Вот здесь я при всем желании не мог бы ему помочь. Более-менее приличные исполнительные механизмы делают японцы, но и у них далеко-далеко еще не дошло до того, чтобы полностью смоделировать и воспроизвести движения живописца. Графика — это пожалуйста, машины чертить давно умеют, и очень хорошо умеют, а вот живопись, там совсем другое. Работа по созданию цвета, передача фона, фактуры, светотени и цветотени — одна из самых сложных среди всех видов человеческой деятельности, и обучение в ней чего-то может стоить только на начальных стадиях, а дальше художник должен двигаться сам. Об этом, кстати, я у самого Седова и прочел, в письмах. Наверное, можно рассчитать единственно необходимый цвет каждой точки, но добиться того, чтобы механическая рука единственно так смешала краски, соблюла консистенцию, нанесла эту самую точку, выдержав всю необходимую геометрию, — трудно; а Седов еще, кстати, не имел ничего общего с пуантилистикой…

Все это, конечно, Эдик знал и сам, так что мои слова были прежде всего сотрясением воздуха, а затем уже — звуком пустым. Знал Денисов, и вовсе не надеялся, что я вот так из кармана вытащу купленную за государственный счет механическую руку со свободою и умелостью рембрандтовой или седовской руки. Но чего-то такого он от меня ожидал — или по крайней мере совета вернуться в мастерскую или попытаться освоить новый художественный уровень, в каждом трудном случае обращаясь к механическому маэстро.
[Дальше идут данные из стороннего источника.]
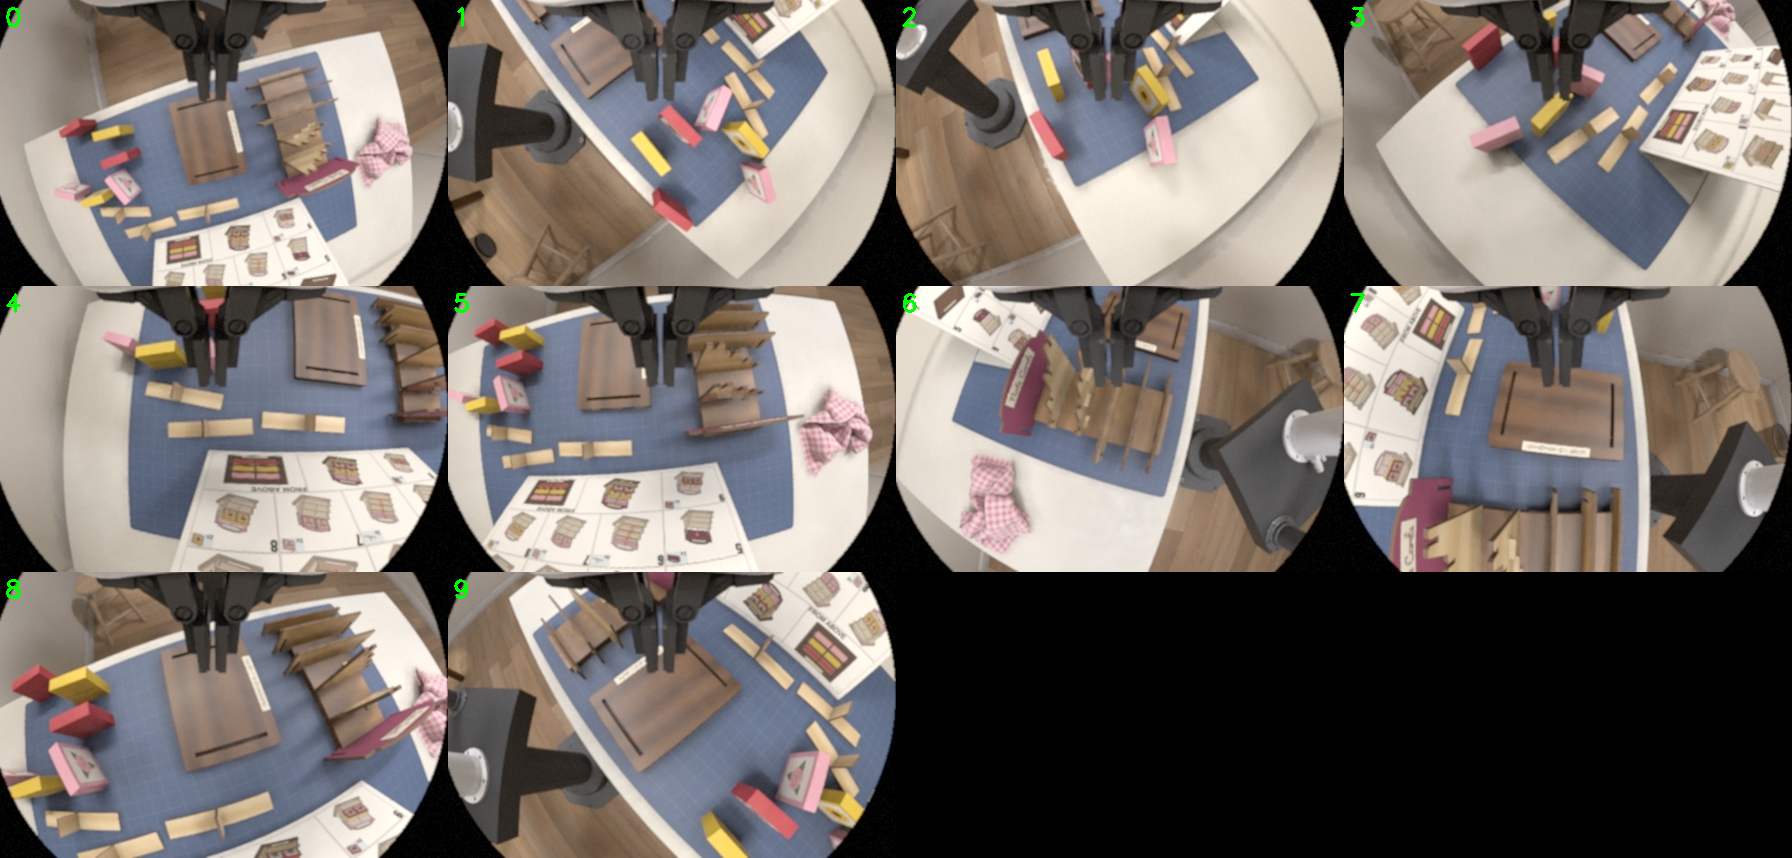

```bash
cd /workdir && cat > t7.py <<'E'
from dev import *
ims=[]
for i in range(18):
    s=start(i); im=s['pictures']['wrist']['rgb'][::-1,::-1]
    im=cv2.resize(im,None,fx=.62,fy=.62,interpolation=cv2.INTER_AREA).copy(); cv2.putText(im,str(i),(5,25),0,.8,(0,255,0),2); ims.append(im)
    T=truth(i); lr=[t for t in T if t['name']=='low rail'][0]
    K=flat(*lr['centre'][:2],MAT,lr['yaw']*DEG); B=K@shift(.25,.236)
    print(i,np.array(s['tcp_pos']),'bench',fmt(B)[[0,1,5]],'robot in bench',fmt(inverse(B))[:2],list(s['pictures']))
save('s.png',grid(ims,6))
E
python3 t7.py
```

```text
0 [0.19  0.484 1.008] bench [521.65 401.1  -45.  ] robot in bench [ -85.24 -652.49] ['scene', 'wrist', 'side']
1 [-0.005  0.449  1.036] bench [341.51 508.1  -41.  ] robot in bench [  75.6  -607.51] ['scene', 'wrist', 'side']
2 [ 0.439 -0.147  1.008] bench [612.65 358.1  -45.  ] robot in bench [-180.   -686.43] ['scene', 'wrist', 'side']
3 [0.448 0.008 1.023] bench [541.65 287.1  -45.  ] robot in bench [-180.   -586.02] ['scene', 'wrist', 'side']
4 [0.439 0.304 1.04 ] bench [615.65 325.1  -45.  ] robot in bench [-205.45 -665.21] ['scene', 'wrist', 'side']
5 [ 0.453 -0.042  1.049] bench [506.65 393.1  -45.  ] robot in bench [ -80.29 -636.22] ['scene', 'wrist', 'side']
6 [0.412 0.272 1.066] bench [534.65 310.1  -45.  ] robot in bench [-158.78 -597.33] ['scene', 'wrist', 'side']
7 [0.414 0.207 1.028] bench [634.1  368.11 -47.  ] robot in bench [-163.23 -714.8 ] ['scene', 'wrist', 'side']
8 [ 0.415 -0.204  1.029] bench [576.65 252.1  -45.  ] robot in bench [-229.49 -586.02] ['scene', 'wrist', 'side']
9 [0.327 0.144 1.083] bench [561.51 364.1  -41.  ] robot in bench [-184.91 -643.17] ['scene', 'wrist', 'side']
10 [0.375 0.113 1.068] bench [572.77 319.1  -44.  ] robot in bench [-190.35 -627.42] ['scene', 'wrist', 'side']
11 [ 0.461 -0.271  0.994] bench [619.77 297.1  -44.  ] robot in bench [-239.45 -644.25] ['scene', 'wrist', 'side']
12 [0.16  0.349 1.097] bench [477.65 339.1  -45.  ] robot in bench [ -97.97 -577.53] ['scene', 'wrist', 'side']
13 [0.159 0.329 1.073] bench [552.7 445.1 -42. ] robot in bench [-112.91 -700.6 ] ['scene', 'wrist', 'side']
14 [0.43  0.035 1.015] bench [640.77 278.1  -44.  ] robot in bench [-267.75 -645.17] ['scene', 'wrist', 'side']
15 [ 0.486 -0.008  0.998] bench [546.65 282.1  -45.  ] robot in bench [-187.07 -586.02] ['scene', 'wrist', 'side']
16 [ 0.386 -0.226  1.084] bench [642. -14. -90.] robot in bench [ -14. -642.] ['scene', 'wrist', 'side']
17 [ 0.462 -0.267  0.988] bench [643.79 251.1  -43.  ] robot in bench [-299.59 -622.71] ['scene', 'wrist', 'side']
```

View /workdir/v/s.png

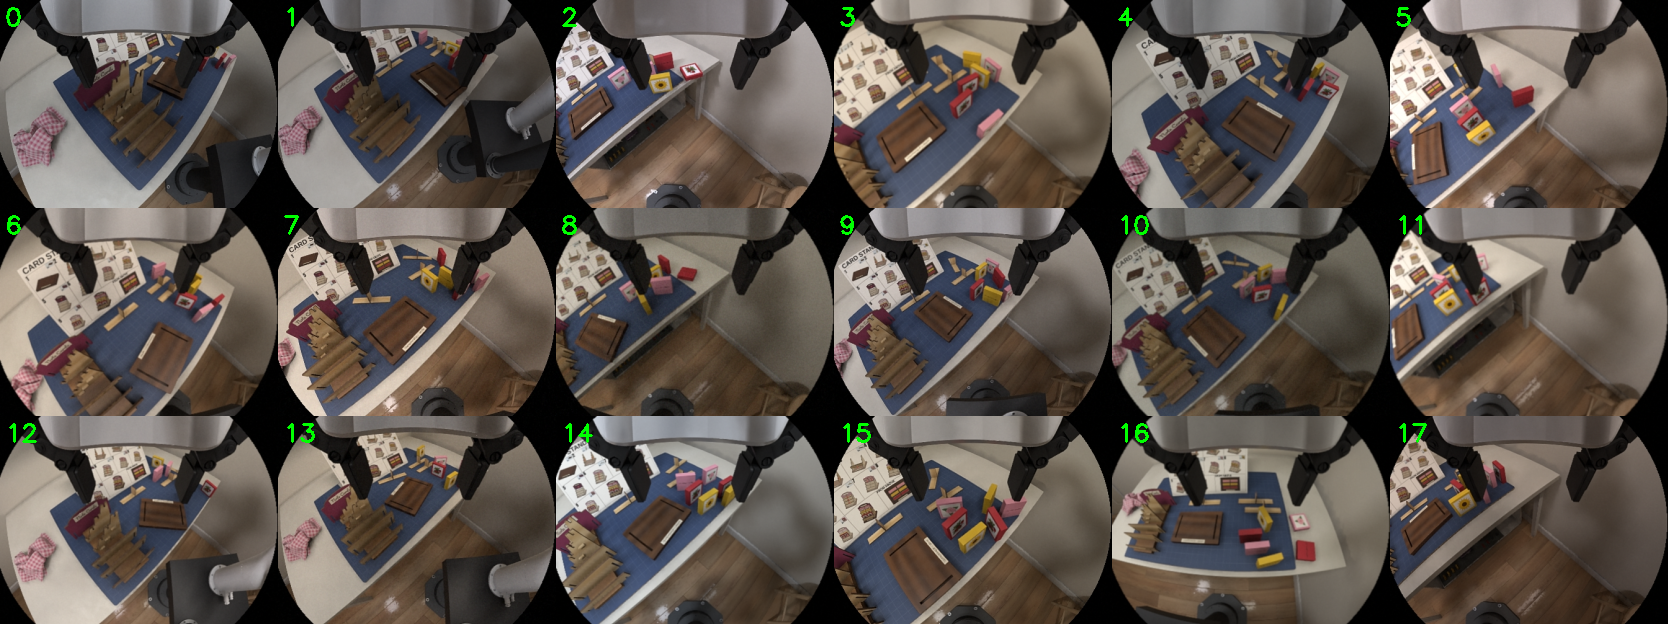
А я как раз ничего такого говорить и советовать ему не собирался, и вообще, очень не хотелось мне, чтобы он перебирался в мастерскую и начинал прежнюю жизнь. Пока он сидит здесь, днюет и ночует в комнате, отведенной полностью в распоряжение его и машинного духа Валентина Седова, мне намного спокойнее, Машке — тоже, и время от времени перепадает нечто ценное, вроде той программы нейрокомпа, о которой я уже говорил.

Поначалу у меня в голове не было ни одной приличной мысли, и я проделал то, что проделывают миллионы бюрократов в мире: когда нет решения, тянуть время. И я тянул его, а внешне это выглядело, как будто я всею душою стремлюсь убедиться, что никакой ошибки и самоослепления нет, что в машине действительно поселился дух Валентина Седова.

Не вникая в _методики_, проделанное Эдиком было достаточно понятным. Он прогнал сквозь ридер всю литературу о Седове, а через иконический анализатор — все, что им написано и нарисовано, за исключением тех дюжины полотен и сотни графических листов, которые исчезли бесследно в войнах и пожарах прошлого века. И на основании предположения о том, что собственно творческий центр мозга представляет собой ограниченную группу структур, модифицированных строго определенным образом, образовав своеобразный устойчивый оператор, — он и получил то, что можно было считать квинтэссенцией Седова-художника. Иначе говоря, теперь можно было, ставя конкретную творческую задачу, посмотреть, как ее решает, как ее решал бы Седов. Но практически это можно было осуществить только с графикой, с рисунками тушью и углем. Даже с пастелью не удавалось ничего сделать лучшей нашей механической руке, отданной на месяц под расписку из соседнего отдела.